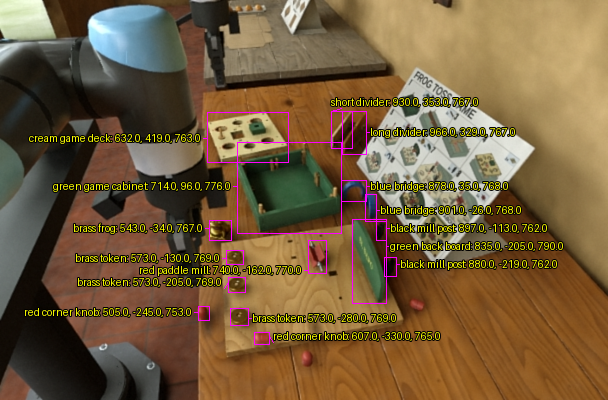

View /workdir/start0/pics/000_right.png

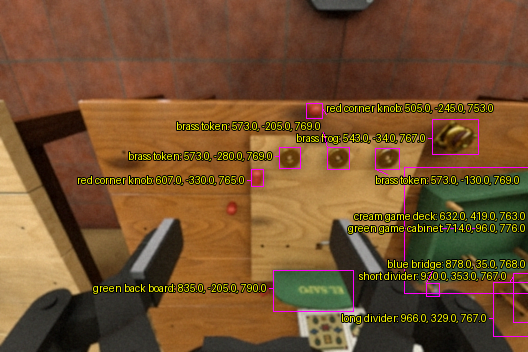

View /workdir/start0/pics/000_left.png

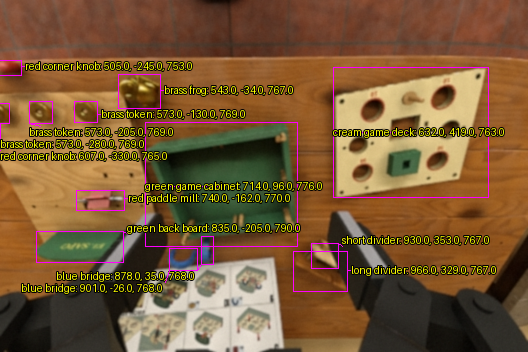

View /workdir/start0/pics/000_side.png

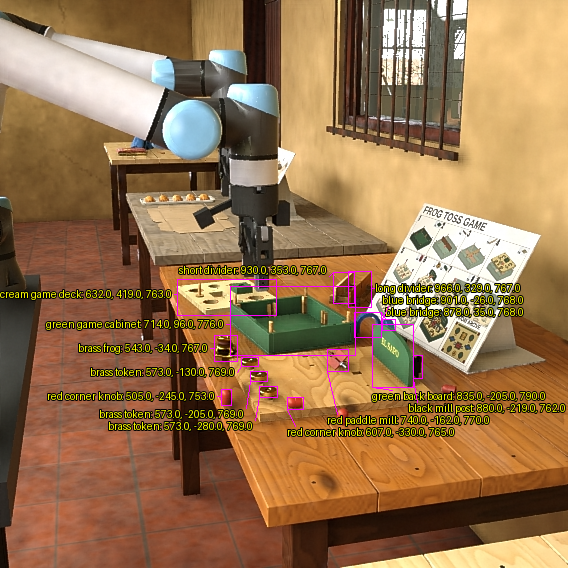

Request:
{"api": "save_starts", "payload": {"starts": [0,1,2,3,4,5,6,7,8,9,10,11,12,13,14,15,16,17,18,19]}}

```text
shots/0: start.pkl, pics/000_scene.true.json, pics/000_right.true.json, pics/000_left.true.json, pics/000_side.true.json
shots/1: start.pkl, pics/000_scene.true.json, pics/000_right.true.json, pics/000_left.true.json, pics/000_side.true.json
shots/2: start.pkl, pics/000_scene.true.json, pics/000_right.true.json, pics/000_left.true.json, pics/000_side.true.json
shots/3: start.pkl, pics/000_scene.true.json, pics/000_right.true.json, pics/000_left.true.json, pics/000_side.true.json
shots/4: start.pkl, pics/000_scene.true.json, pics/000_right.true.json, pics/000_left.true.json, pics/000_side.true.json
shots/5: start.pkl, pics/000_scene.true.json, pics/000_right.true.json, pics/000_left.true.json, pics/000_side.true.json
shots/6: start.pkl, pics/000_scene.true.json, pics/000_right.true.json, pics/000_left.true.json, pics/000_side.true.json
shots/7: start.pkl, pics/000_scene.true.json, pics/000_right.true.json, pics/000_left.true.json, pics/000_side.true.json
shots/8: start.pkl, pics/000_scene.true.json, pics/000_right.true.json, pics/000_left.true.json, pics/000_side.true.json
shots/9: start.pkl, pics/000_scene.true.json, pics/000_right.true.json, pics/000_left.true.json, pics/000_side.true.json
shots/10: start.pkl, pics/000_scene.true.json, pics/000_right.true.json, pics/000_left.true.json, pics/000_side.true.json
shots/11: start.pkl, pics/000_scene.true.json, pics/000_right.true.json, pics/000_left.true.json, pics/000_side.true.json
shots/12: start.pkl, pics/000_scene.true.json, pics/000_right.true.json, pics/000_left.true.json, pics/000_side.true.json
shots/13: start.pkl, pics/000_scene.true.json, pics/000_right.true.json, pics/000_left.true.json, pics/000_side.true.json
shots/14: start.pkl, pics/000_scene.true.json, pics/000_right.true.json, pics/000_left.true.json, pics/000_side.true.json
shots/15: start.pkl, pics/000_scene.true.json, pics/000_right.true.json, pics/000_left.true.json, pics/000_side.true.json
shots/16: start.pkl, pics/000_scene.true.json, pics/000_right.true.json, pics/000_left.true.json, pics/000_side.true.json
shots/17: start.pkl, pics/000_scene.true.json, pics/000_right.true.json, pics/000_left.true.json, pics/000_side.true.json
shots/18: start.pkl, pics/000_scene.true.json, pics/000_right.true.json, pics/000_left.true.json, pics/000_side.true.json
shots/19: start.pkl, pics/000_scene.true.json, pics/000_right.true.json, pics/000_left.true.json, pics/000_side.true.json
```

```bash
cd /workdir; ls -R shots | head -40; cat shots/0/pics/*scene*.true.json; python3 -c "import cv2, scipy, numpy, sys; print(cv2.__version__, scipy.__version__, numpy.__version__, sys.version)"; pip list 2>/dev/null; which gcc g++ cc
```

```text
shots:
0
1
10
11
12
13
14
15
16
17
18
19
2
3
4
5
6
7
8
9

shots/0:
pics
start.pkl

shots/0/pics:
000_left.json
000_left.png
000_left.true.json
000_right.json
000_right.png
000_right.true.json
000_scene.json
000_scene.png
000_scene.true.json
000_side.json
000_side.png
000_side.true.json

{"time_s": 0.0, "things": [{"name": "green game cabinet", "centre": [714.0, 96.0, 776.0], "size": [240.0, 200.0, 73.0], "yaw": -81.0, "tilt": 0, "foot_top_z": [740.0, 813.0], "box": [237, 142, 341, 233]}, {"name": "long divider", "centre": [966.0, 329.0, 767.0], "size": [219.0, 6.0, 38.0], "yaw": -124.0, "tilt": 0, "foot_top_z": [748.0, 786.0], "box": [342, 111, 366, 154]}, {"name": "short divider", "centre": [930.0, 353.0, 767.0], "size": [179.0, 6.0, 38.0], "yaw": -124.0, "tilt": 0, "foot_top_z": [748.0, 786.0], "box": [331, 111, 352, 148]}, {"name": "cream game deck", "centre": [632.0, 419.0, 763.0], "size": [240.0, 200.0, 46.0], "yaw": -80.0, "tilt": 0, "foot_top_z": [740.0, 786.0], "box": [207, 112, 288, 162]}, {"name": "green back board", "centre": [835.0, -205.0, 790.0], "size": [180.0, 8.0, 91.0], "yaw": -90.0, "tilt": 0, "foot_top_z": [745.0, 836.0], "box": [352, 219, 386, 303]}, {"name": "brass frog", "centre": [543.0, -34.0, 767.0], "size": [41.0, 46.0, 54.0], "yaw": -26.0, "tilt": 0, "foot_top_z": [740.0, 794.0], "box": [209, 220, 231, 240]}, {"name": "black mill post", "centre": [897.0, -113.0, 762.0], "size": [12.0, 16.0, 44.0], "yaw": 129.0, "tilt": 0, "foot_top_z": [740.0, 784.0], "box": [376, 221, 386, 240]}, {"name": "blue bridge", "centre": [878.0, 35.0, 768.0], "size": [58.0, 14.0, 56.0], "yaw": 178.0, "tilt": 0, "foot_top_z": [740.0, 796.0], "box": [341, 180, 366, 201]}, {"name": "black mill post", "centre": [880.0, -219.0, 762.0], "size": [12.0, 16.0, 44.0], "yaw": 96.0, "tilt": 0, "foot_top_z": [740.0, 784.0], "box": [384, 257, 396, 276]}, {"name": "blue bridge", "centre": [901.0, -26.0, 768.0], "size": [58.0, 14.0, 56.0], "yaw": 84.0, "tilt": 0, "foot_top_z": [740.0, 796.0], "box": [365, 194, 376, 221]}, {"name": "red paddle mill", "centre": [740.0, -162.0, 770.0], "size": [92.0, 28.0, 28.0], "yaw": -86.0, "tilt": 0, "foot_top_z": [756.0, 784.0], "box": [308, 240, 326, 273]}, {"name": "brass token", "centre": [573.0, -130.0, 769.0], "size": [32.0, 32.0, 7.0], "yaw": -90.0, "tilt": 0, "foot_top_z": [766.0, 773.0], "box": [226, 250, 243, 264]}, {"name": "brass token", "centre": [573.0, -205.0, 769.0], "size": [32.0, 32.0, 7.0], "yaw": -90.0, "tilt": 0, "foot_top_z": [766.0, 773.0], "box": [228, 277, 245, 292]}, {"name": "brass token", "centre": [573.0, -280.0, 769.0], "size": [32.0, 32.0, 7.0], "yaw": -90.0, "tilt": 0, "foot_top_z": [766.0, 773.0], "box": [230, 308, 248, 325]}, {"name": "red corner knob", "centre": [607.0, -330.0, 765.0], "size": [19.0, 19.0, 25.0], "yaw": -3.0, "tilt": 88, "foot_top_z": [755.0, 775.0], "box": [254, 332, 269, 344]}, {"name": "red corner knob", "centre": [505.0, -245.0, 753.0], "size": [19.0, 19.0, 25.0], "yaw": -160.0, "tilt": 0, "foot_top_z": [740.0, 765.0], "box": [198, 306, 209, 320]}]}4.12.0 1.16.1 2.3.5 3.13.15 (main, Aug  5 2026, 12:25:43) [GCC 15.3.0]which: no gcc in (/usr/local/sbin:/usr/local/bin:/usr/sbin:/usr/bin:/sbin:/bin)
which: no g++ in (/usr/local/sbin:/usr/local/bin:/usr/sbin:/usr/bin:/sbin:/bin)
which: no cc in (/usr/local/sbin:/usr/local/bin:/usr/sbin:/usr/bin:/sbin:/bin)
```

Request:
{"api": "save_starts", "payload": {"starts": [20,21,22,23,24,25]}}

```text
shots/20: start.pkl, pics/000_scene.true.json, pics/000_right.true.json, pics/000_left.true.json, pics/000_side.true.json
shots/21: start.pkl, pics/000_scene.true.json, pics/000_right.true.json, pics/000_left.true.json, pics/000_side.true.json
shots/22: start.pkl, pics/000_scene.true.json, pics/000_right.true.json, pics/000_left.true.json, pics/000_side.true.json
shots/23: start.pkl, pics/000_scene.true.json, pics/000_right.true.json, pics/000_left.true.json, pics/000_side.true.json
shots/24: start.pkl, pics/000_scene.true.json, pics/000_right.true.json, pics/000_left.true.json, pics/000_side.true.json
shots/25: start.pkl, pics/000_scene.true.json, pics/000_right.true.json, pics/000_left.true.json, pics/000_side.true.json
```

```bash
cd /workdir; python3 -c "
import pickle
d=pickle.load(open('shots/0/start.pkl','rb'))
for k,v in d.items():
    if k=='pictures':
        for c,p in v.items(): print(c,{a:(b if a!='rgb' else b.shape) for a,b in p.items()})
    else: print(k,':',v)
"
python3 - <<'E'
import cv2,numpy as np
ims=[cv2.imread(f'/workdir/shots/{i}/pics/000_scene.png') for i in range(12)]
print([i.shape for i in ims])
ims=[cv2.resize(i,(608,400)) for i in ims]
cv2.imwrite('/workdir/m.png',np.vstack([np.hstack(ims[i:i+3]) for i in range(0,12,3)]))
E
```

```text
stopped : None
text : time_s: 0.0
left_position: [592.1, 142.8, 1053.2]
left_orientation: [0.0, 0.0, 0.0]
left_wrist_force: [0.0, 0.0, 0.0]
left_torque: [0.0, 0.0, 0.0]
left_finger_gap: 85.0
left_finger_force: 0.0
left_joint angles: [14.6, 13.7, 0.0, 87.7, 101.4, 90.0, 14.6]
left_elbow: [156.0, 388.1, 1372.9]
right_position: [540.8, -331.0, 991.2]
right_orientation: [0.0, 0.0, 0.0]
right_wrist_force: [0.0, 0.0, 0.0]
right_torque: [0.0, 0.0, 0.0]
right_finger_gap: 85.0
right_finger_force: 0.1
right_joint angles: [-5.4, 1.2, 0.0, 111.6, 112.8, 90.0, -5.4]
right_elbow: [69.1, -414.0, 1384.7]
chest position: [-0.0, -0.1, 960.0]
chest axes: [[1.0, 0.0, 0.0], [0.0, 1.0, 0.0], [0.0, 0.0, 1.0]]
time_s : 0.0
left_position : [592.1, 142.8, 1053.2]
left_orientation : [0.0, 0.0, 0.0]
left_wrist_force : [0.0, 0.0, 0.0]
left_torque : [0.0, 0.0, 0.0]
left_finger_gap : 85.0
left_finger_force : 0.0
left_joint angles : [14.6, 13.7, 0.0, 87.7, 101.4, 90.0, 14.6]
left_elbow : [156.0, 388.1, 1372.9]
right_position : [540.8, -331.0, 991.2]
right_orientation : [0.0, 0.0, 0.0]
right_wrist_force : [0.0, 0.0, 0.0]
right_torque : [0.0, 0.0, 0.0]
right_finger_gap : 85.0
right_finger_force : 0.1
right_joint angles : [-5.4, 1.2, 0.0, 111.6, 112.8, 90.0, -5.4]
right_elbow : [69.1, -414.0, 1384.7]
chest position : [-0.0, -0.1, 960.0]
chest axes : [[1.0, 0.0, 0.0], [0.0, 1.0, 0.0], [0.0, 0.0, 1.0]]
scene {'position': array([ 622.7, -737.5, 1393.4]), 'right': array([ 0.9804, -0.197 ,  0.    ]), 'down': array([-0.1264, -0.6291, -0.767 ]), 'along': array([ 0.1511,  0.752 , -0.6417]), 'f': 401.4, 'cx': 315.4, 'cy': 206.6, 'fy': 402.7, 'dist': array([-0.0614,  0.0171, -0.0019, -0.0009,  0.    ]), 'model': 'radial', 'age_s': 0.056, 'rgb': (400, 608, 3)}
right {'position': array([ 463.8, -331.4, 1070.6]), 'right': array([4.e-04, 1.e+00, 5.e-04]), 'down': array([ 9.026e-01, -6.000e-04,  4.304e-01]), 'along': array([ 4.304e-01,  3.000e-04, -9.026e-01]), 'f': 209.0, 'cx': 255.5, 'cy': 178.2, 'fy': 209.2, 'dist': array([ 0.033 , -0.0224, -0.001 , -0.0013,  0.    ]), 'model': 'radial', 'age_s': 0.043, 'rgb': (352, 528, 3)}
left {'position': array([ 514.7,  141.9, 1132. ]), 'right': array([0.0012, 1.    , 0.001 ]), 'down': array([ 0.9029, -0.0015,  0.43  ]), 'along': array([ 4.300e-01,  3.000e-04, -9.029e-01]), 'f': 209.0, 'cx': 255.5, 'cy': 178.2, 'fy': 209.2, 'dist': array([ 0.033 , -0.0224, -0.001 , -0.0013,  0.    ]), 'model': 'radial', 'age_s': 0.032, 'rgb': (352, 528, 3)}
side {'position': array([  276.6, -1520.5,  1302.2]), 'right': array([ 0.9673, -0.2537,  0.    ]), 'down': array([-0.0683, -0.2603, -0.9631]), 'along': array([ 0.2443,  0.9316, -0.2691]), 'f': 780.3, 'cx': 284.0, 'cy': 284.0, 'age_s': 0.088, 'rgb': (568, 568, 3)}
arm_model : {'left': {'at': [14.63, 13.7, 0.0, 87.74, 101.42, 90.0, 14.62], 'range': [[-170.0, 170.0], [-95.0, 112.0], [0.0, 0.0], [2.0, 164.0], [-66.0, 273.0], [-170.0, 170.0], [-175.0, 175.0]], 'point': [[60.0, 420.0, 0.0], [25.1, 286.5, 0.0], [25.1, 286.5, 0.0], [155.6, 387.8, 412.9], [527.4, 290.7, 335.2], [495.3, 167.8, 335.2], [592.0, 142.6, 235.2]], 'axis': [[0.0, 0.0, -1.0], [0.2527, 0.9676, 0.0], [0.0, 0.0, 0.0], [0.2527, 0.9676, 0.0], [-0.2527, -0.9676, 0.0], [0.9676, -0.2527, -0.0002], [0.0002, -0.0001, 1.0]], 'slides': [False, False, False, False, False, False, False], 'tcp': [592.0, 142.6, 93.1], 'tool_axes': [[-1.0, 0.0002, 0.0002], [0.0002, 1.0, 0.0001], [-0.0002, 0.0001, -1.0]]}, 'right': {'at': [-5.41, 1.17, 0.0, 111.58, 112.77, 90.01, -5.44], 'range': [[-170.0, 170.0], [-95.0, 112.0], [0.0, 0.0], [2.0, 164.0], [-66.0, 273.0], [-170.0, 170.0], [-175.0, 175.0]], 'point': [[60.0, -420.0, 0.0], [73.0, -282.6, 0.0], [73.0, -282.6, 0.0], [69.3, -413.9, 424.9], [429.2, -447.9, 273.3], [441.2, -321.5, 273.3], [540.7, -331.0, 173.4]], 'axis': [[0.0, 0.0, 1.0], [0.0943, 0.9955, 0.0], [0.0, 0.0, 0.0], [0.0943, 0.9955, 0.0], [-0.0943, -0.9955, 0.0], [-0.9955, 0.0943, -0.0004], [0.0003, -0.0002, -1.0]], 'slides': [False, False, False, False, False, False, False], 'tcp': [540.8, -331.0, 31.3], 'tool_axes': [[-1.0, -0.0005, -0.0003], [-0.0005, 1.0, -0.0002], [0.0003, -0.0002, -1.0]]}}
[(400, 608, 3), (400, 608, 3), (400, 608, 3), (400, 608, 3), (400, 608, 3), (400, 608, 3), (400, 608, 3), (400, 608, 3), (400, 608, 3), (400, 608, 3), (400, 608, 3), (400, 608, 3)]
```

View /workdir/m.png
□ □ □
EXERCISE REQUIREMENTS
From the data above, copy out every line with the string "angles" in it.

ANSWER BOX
left_joint angles: [14.6, 13.7, 0.0, 87.7, 101.4, 90.0, 14.6]
right_joint angles: [-5.4, 1.2, 0.0, 111.6, 112.8, 90.0, -5.4]
left_joint angles : [14.6, 13.7, 0.0, 87.7, 101.4, 90.0, 14.6]
right_joint angles : [-5.4, 1.2, 0.0, 111.6, 112.8, 90.0, -5.4]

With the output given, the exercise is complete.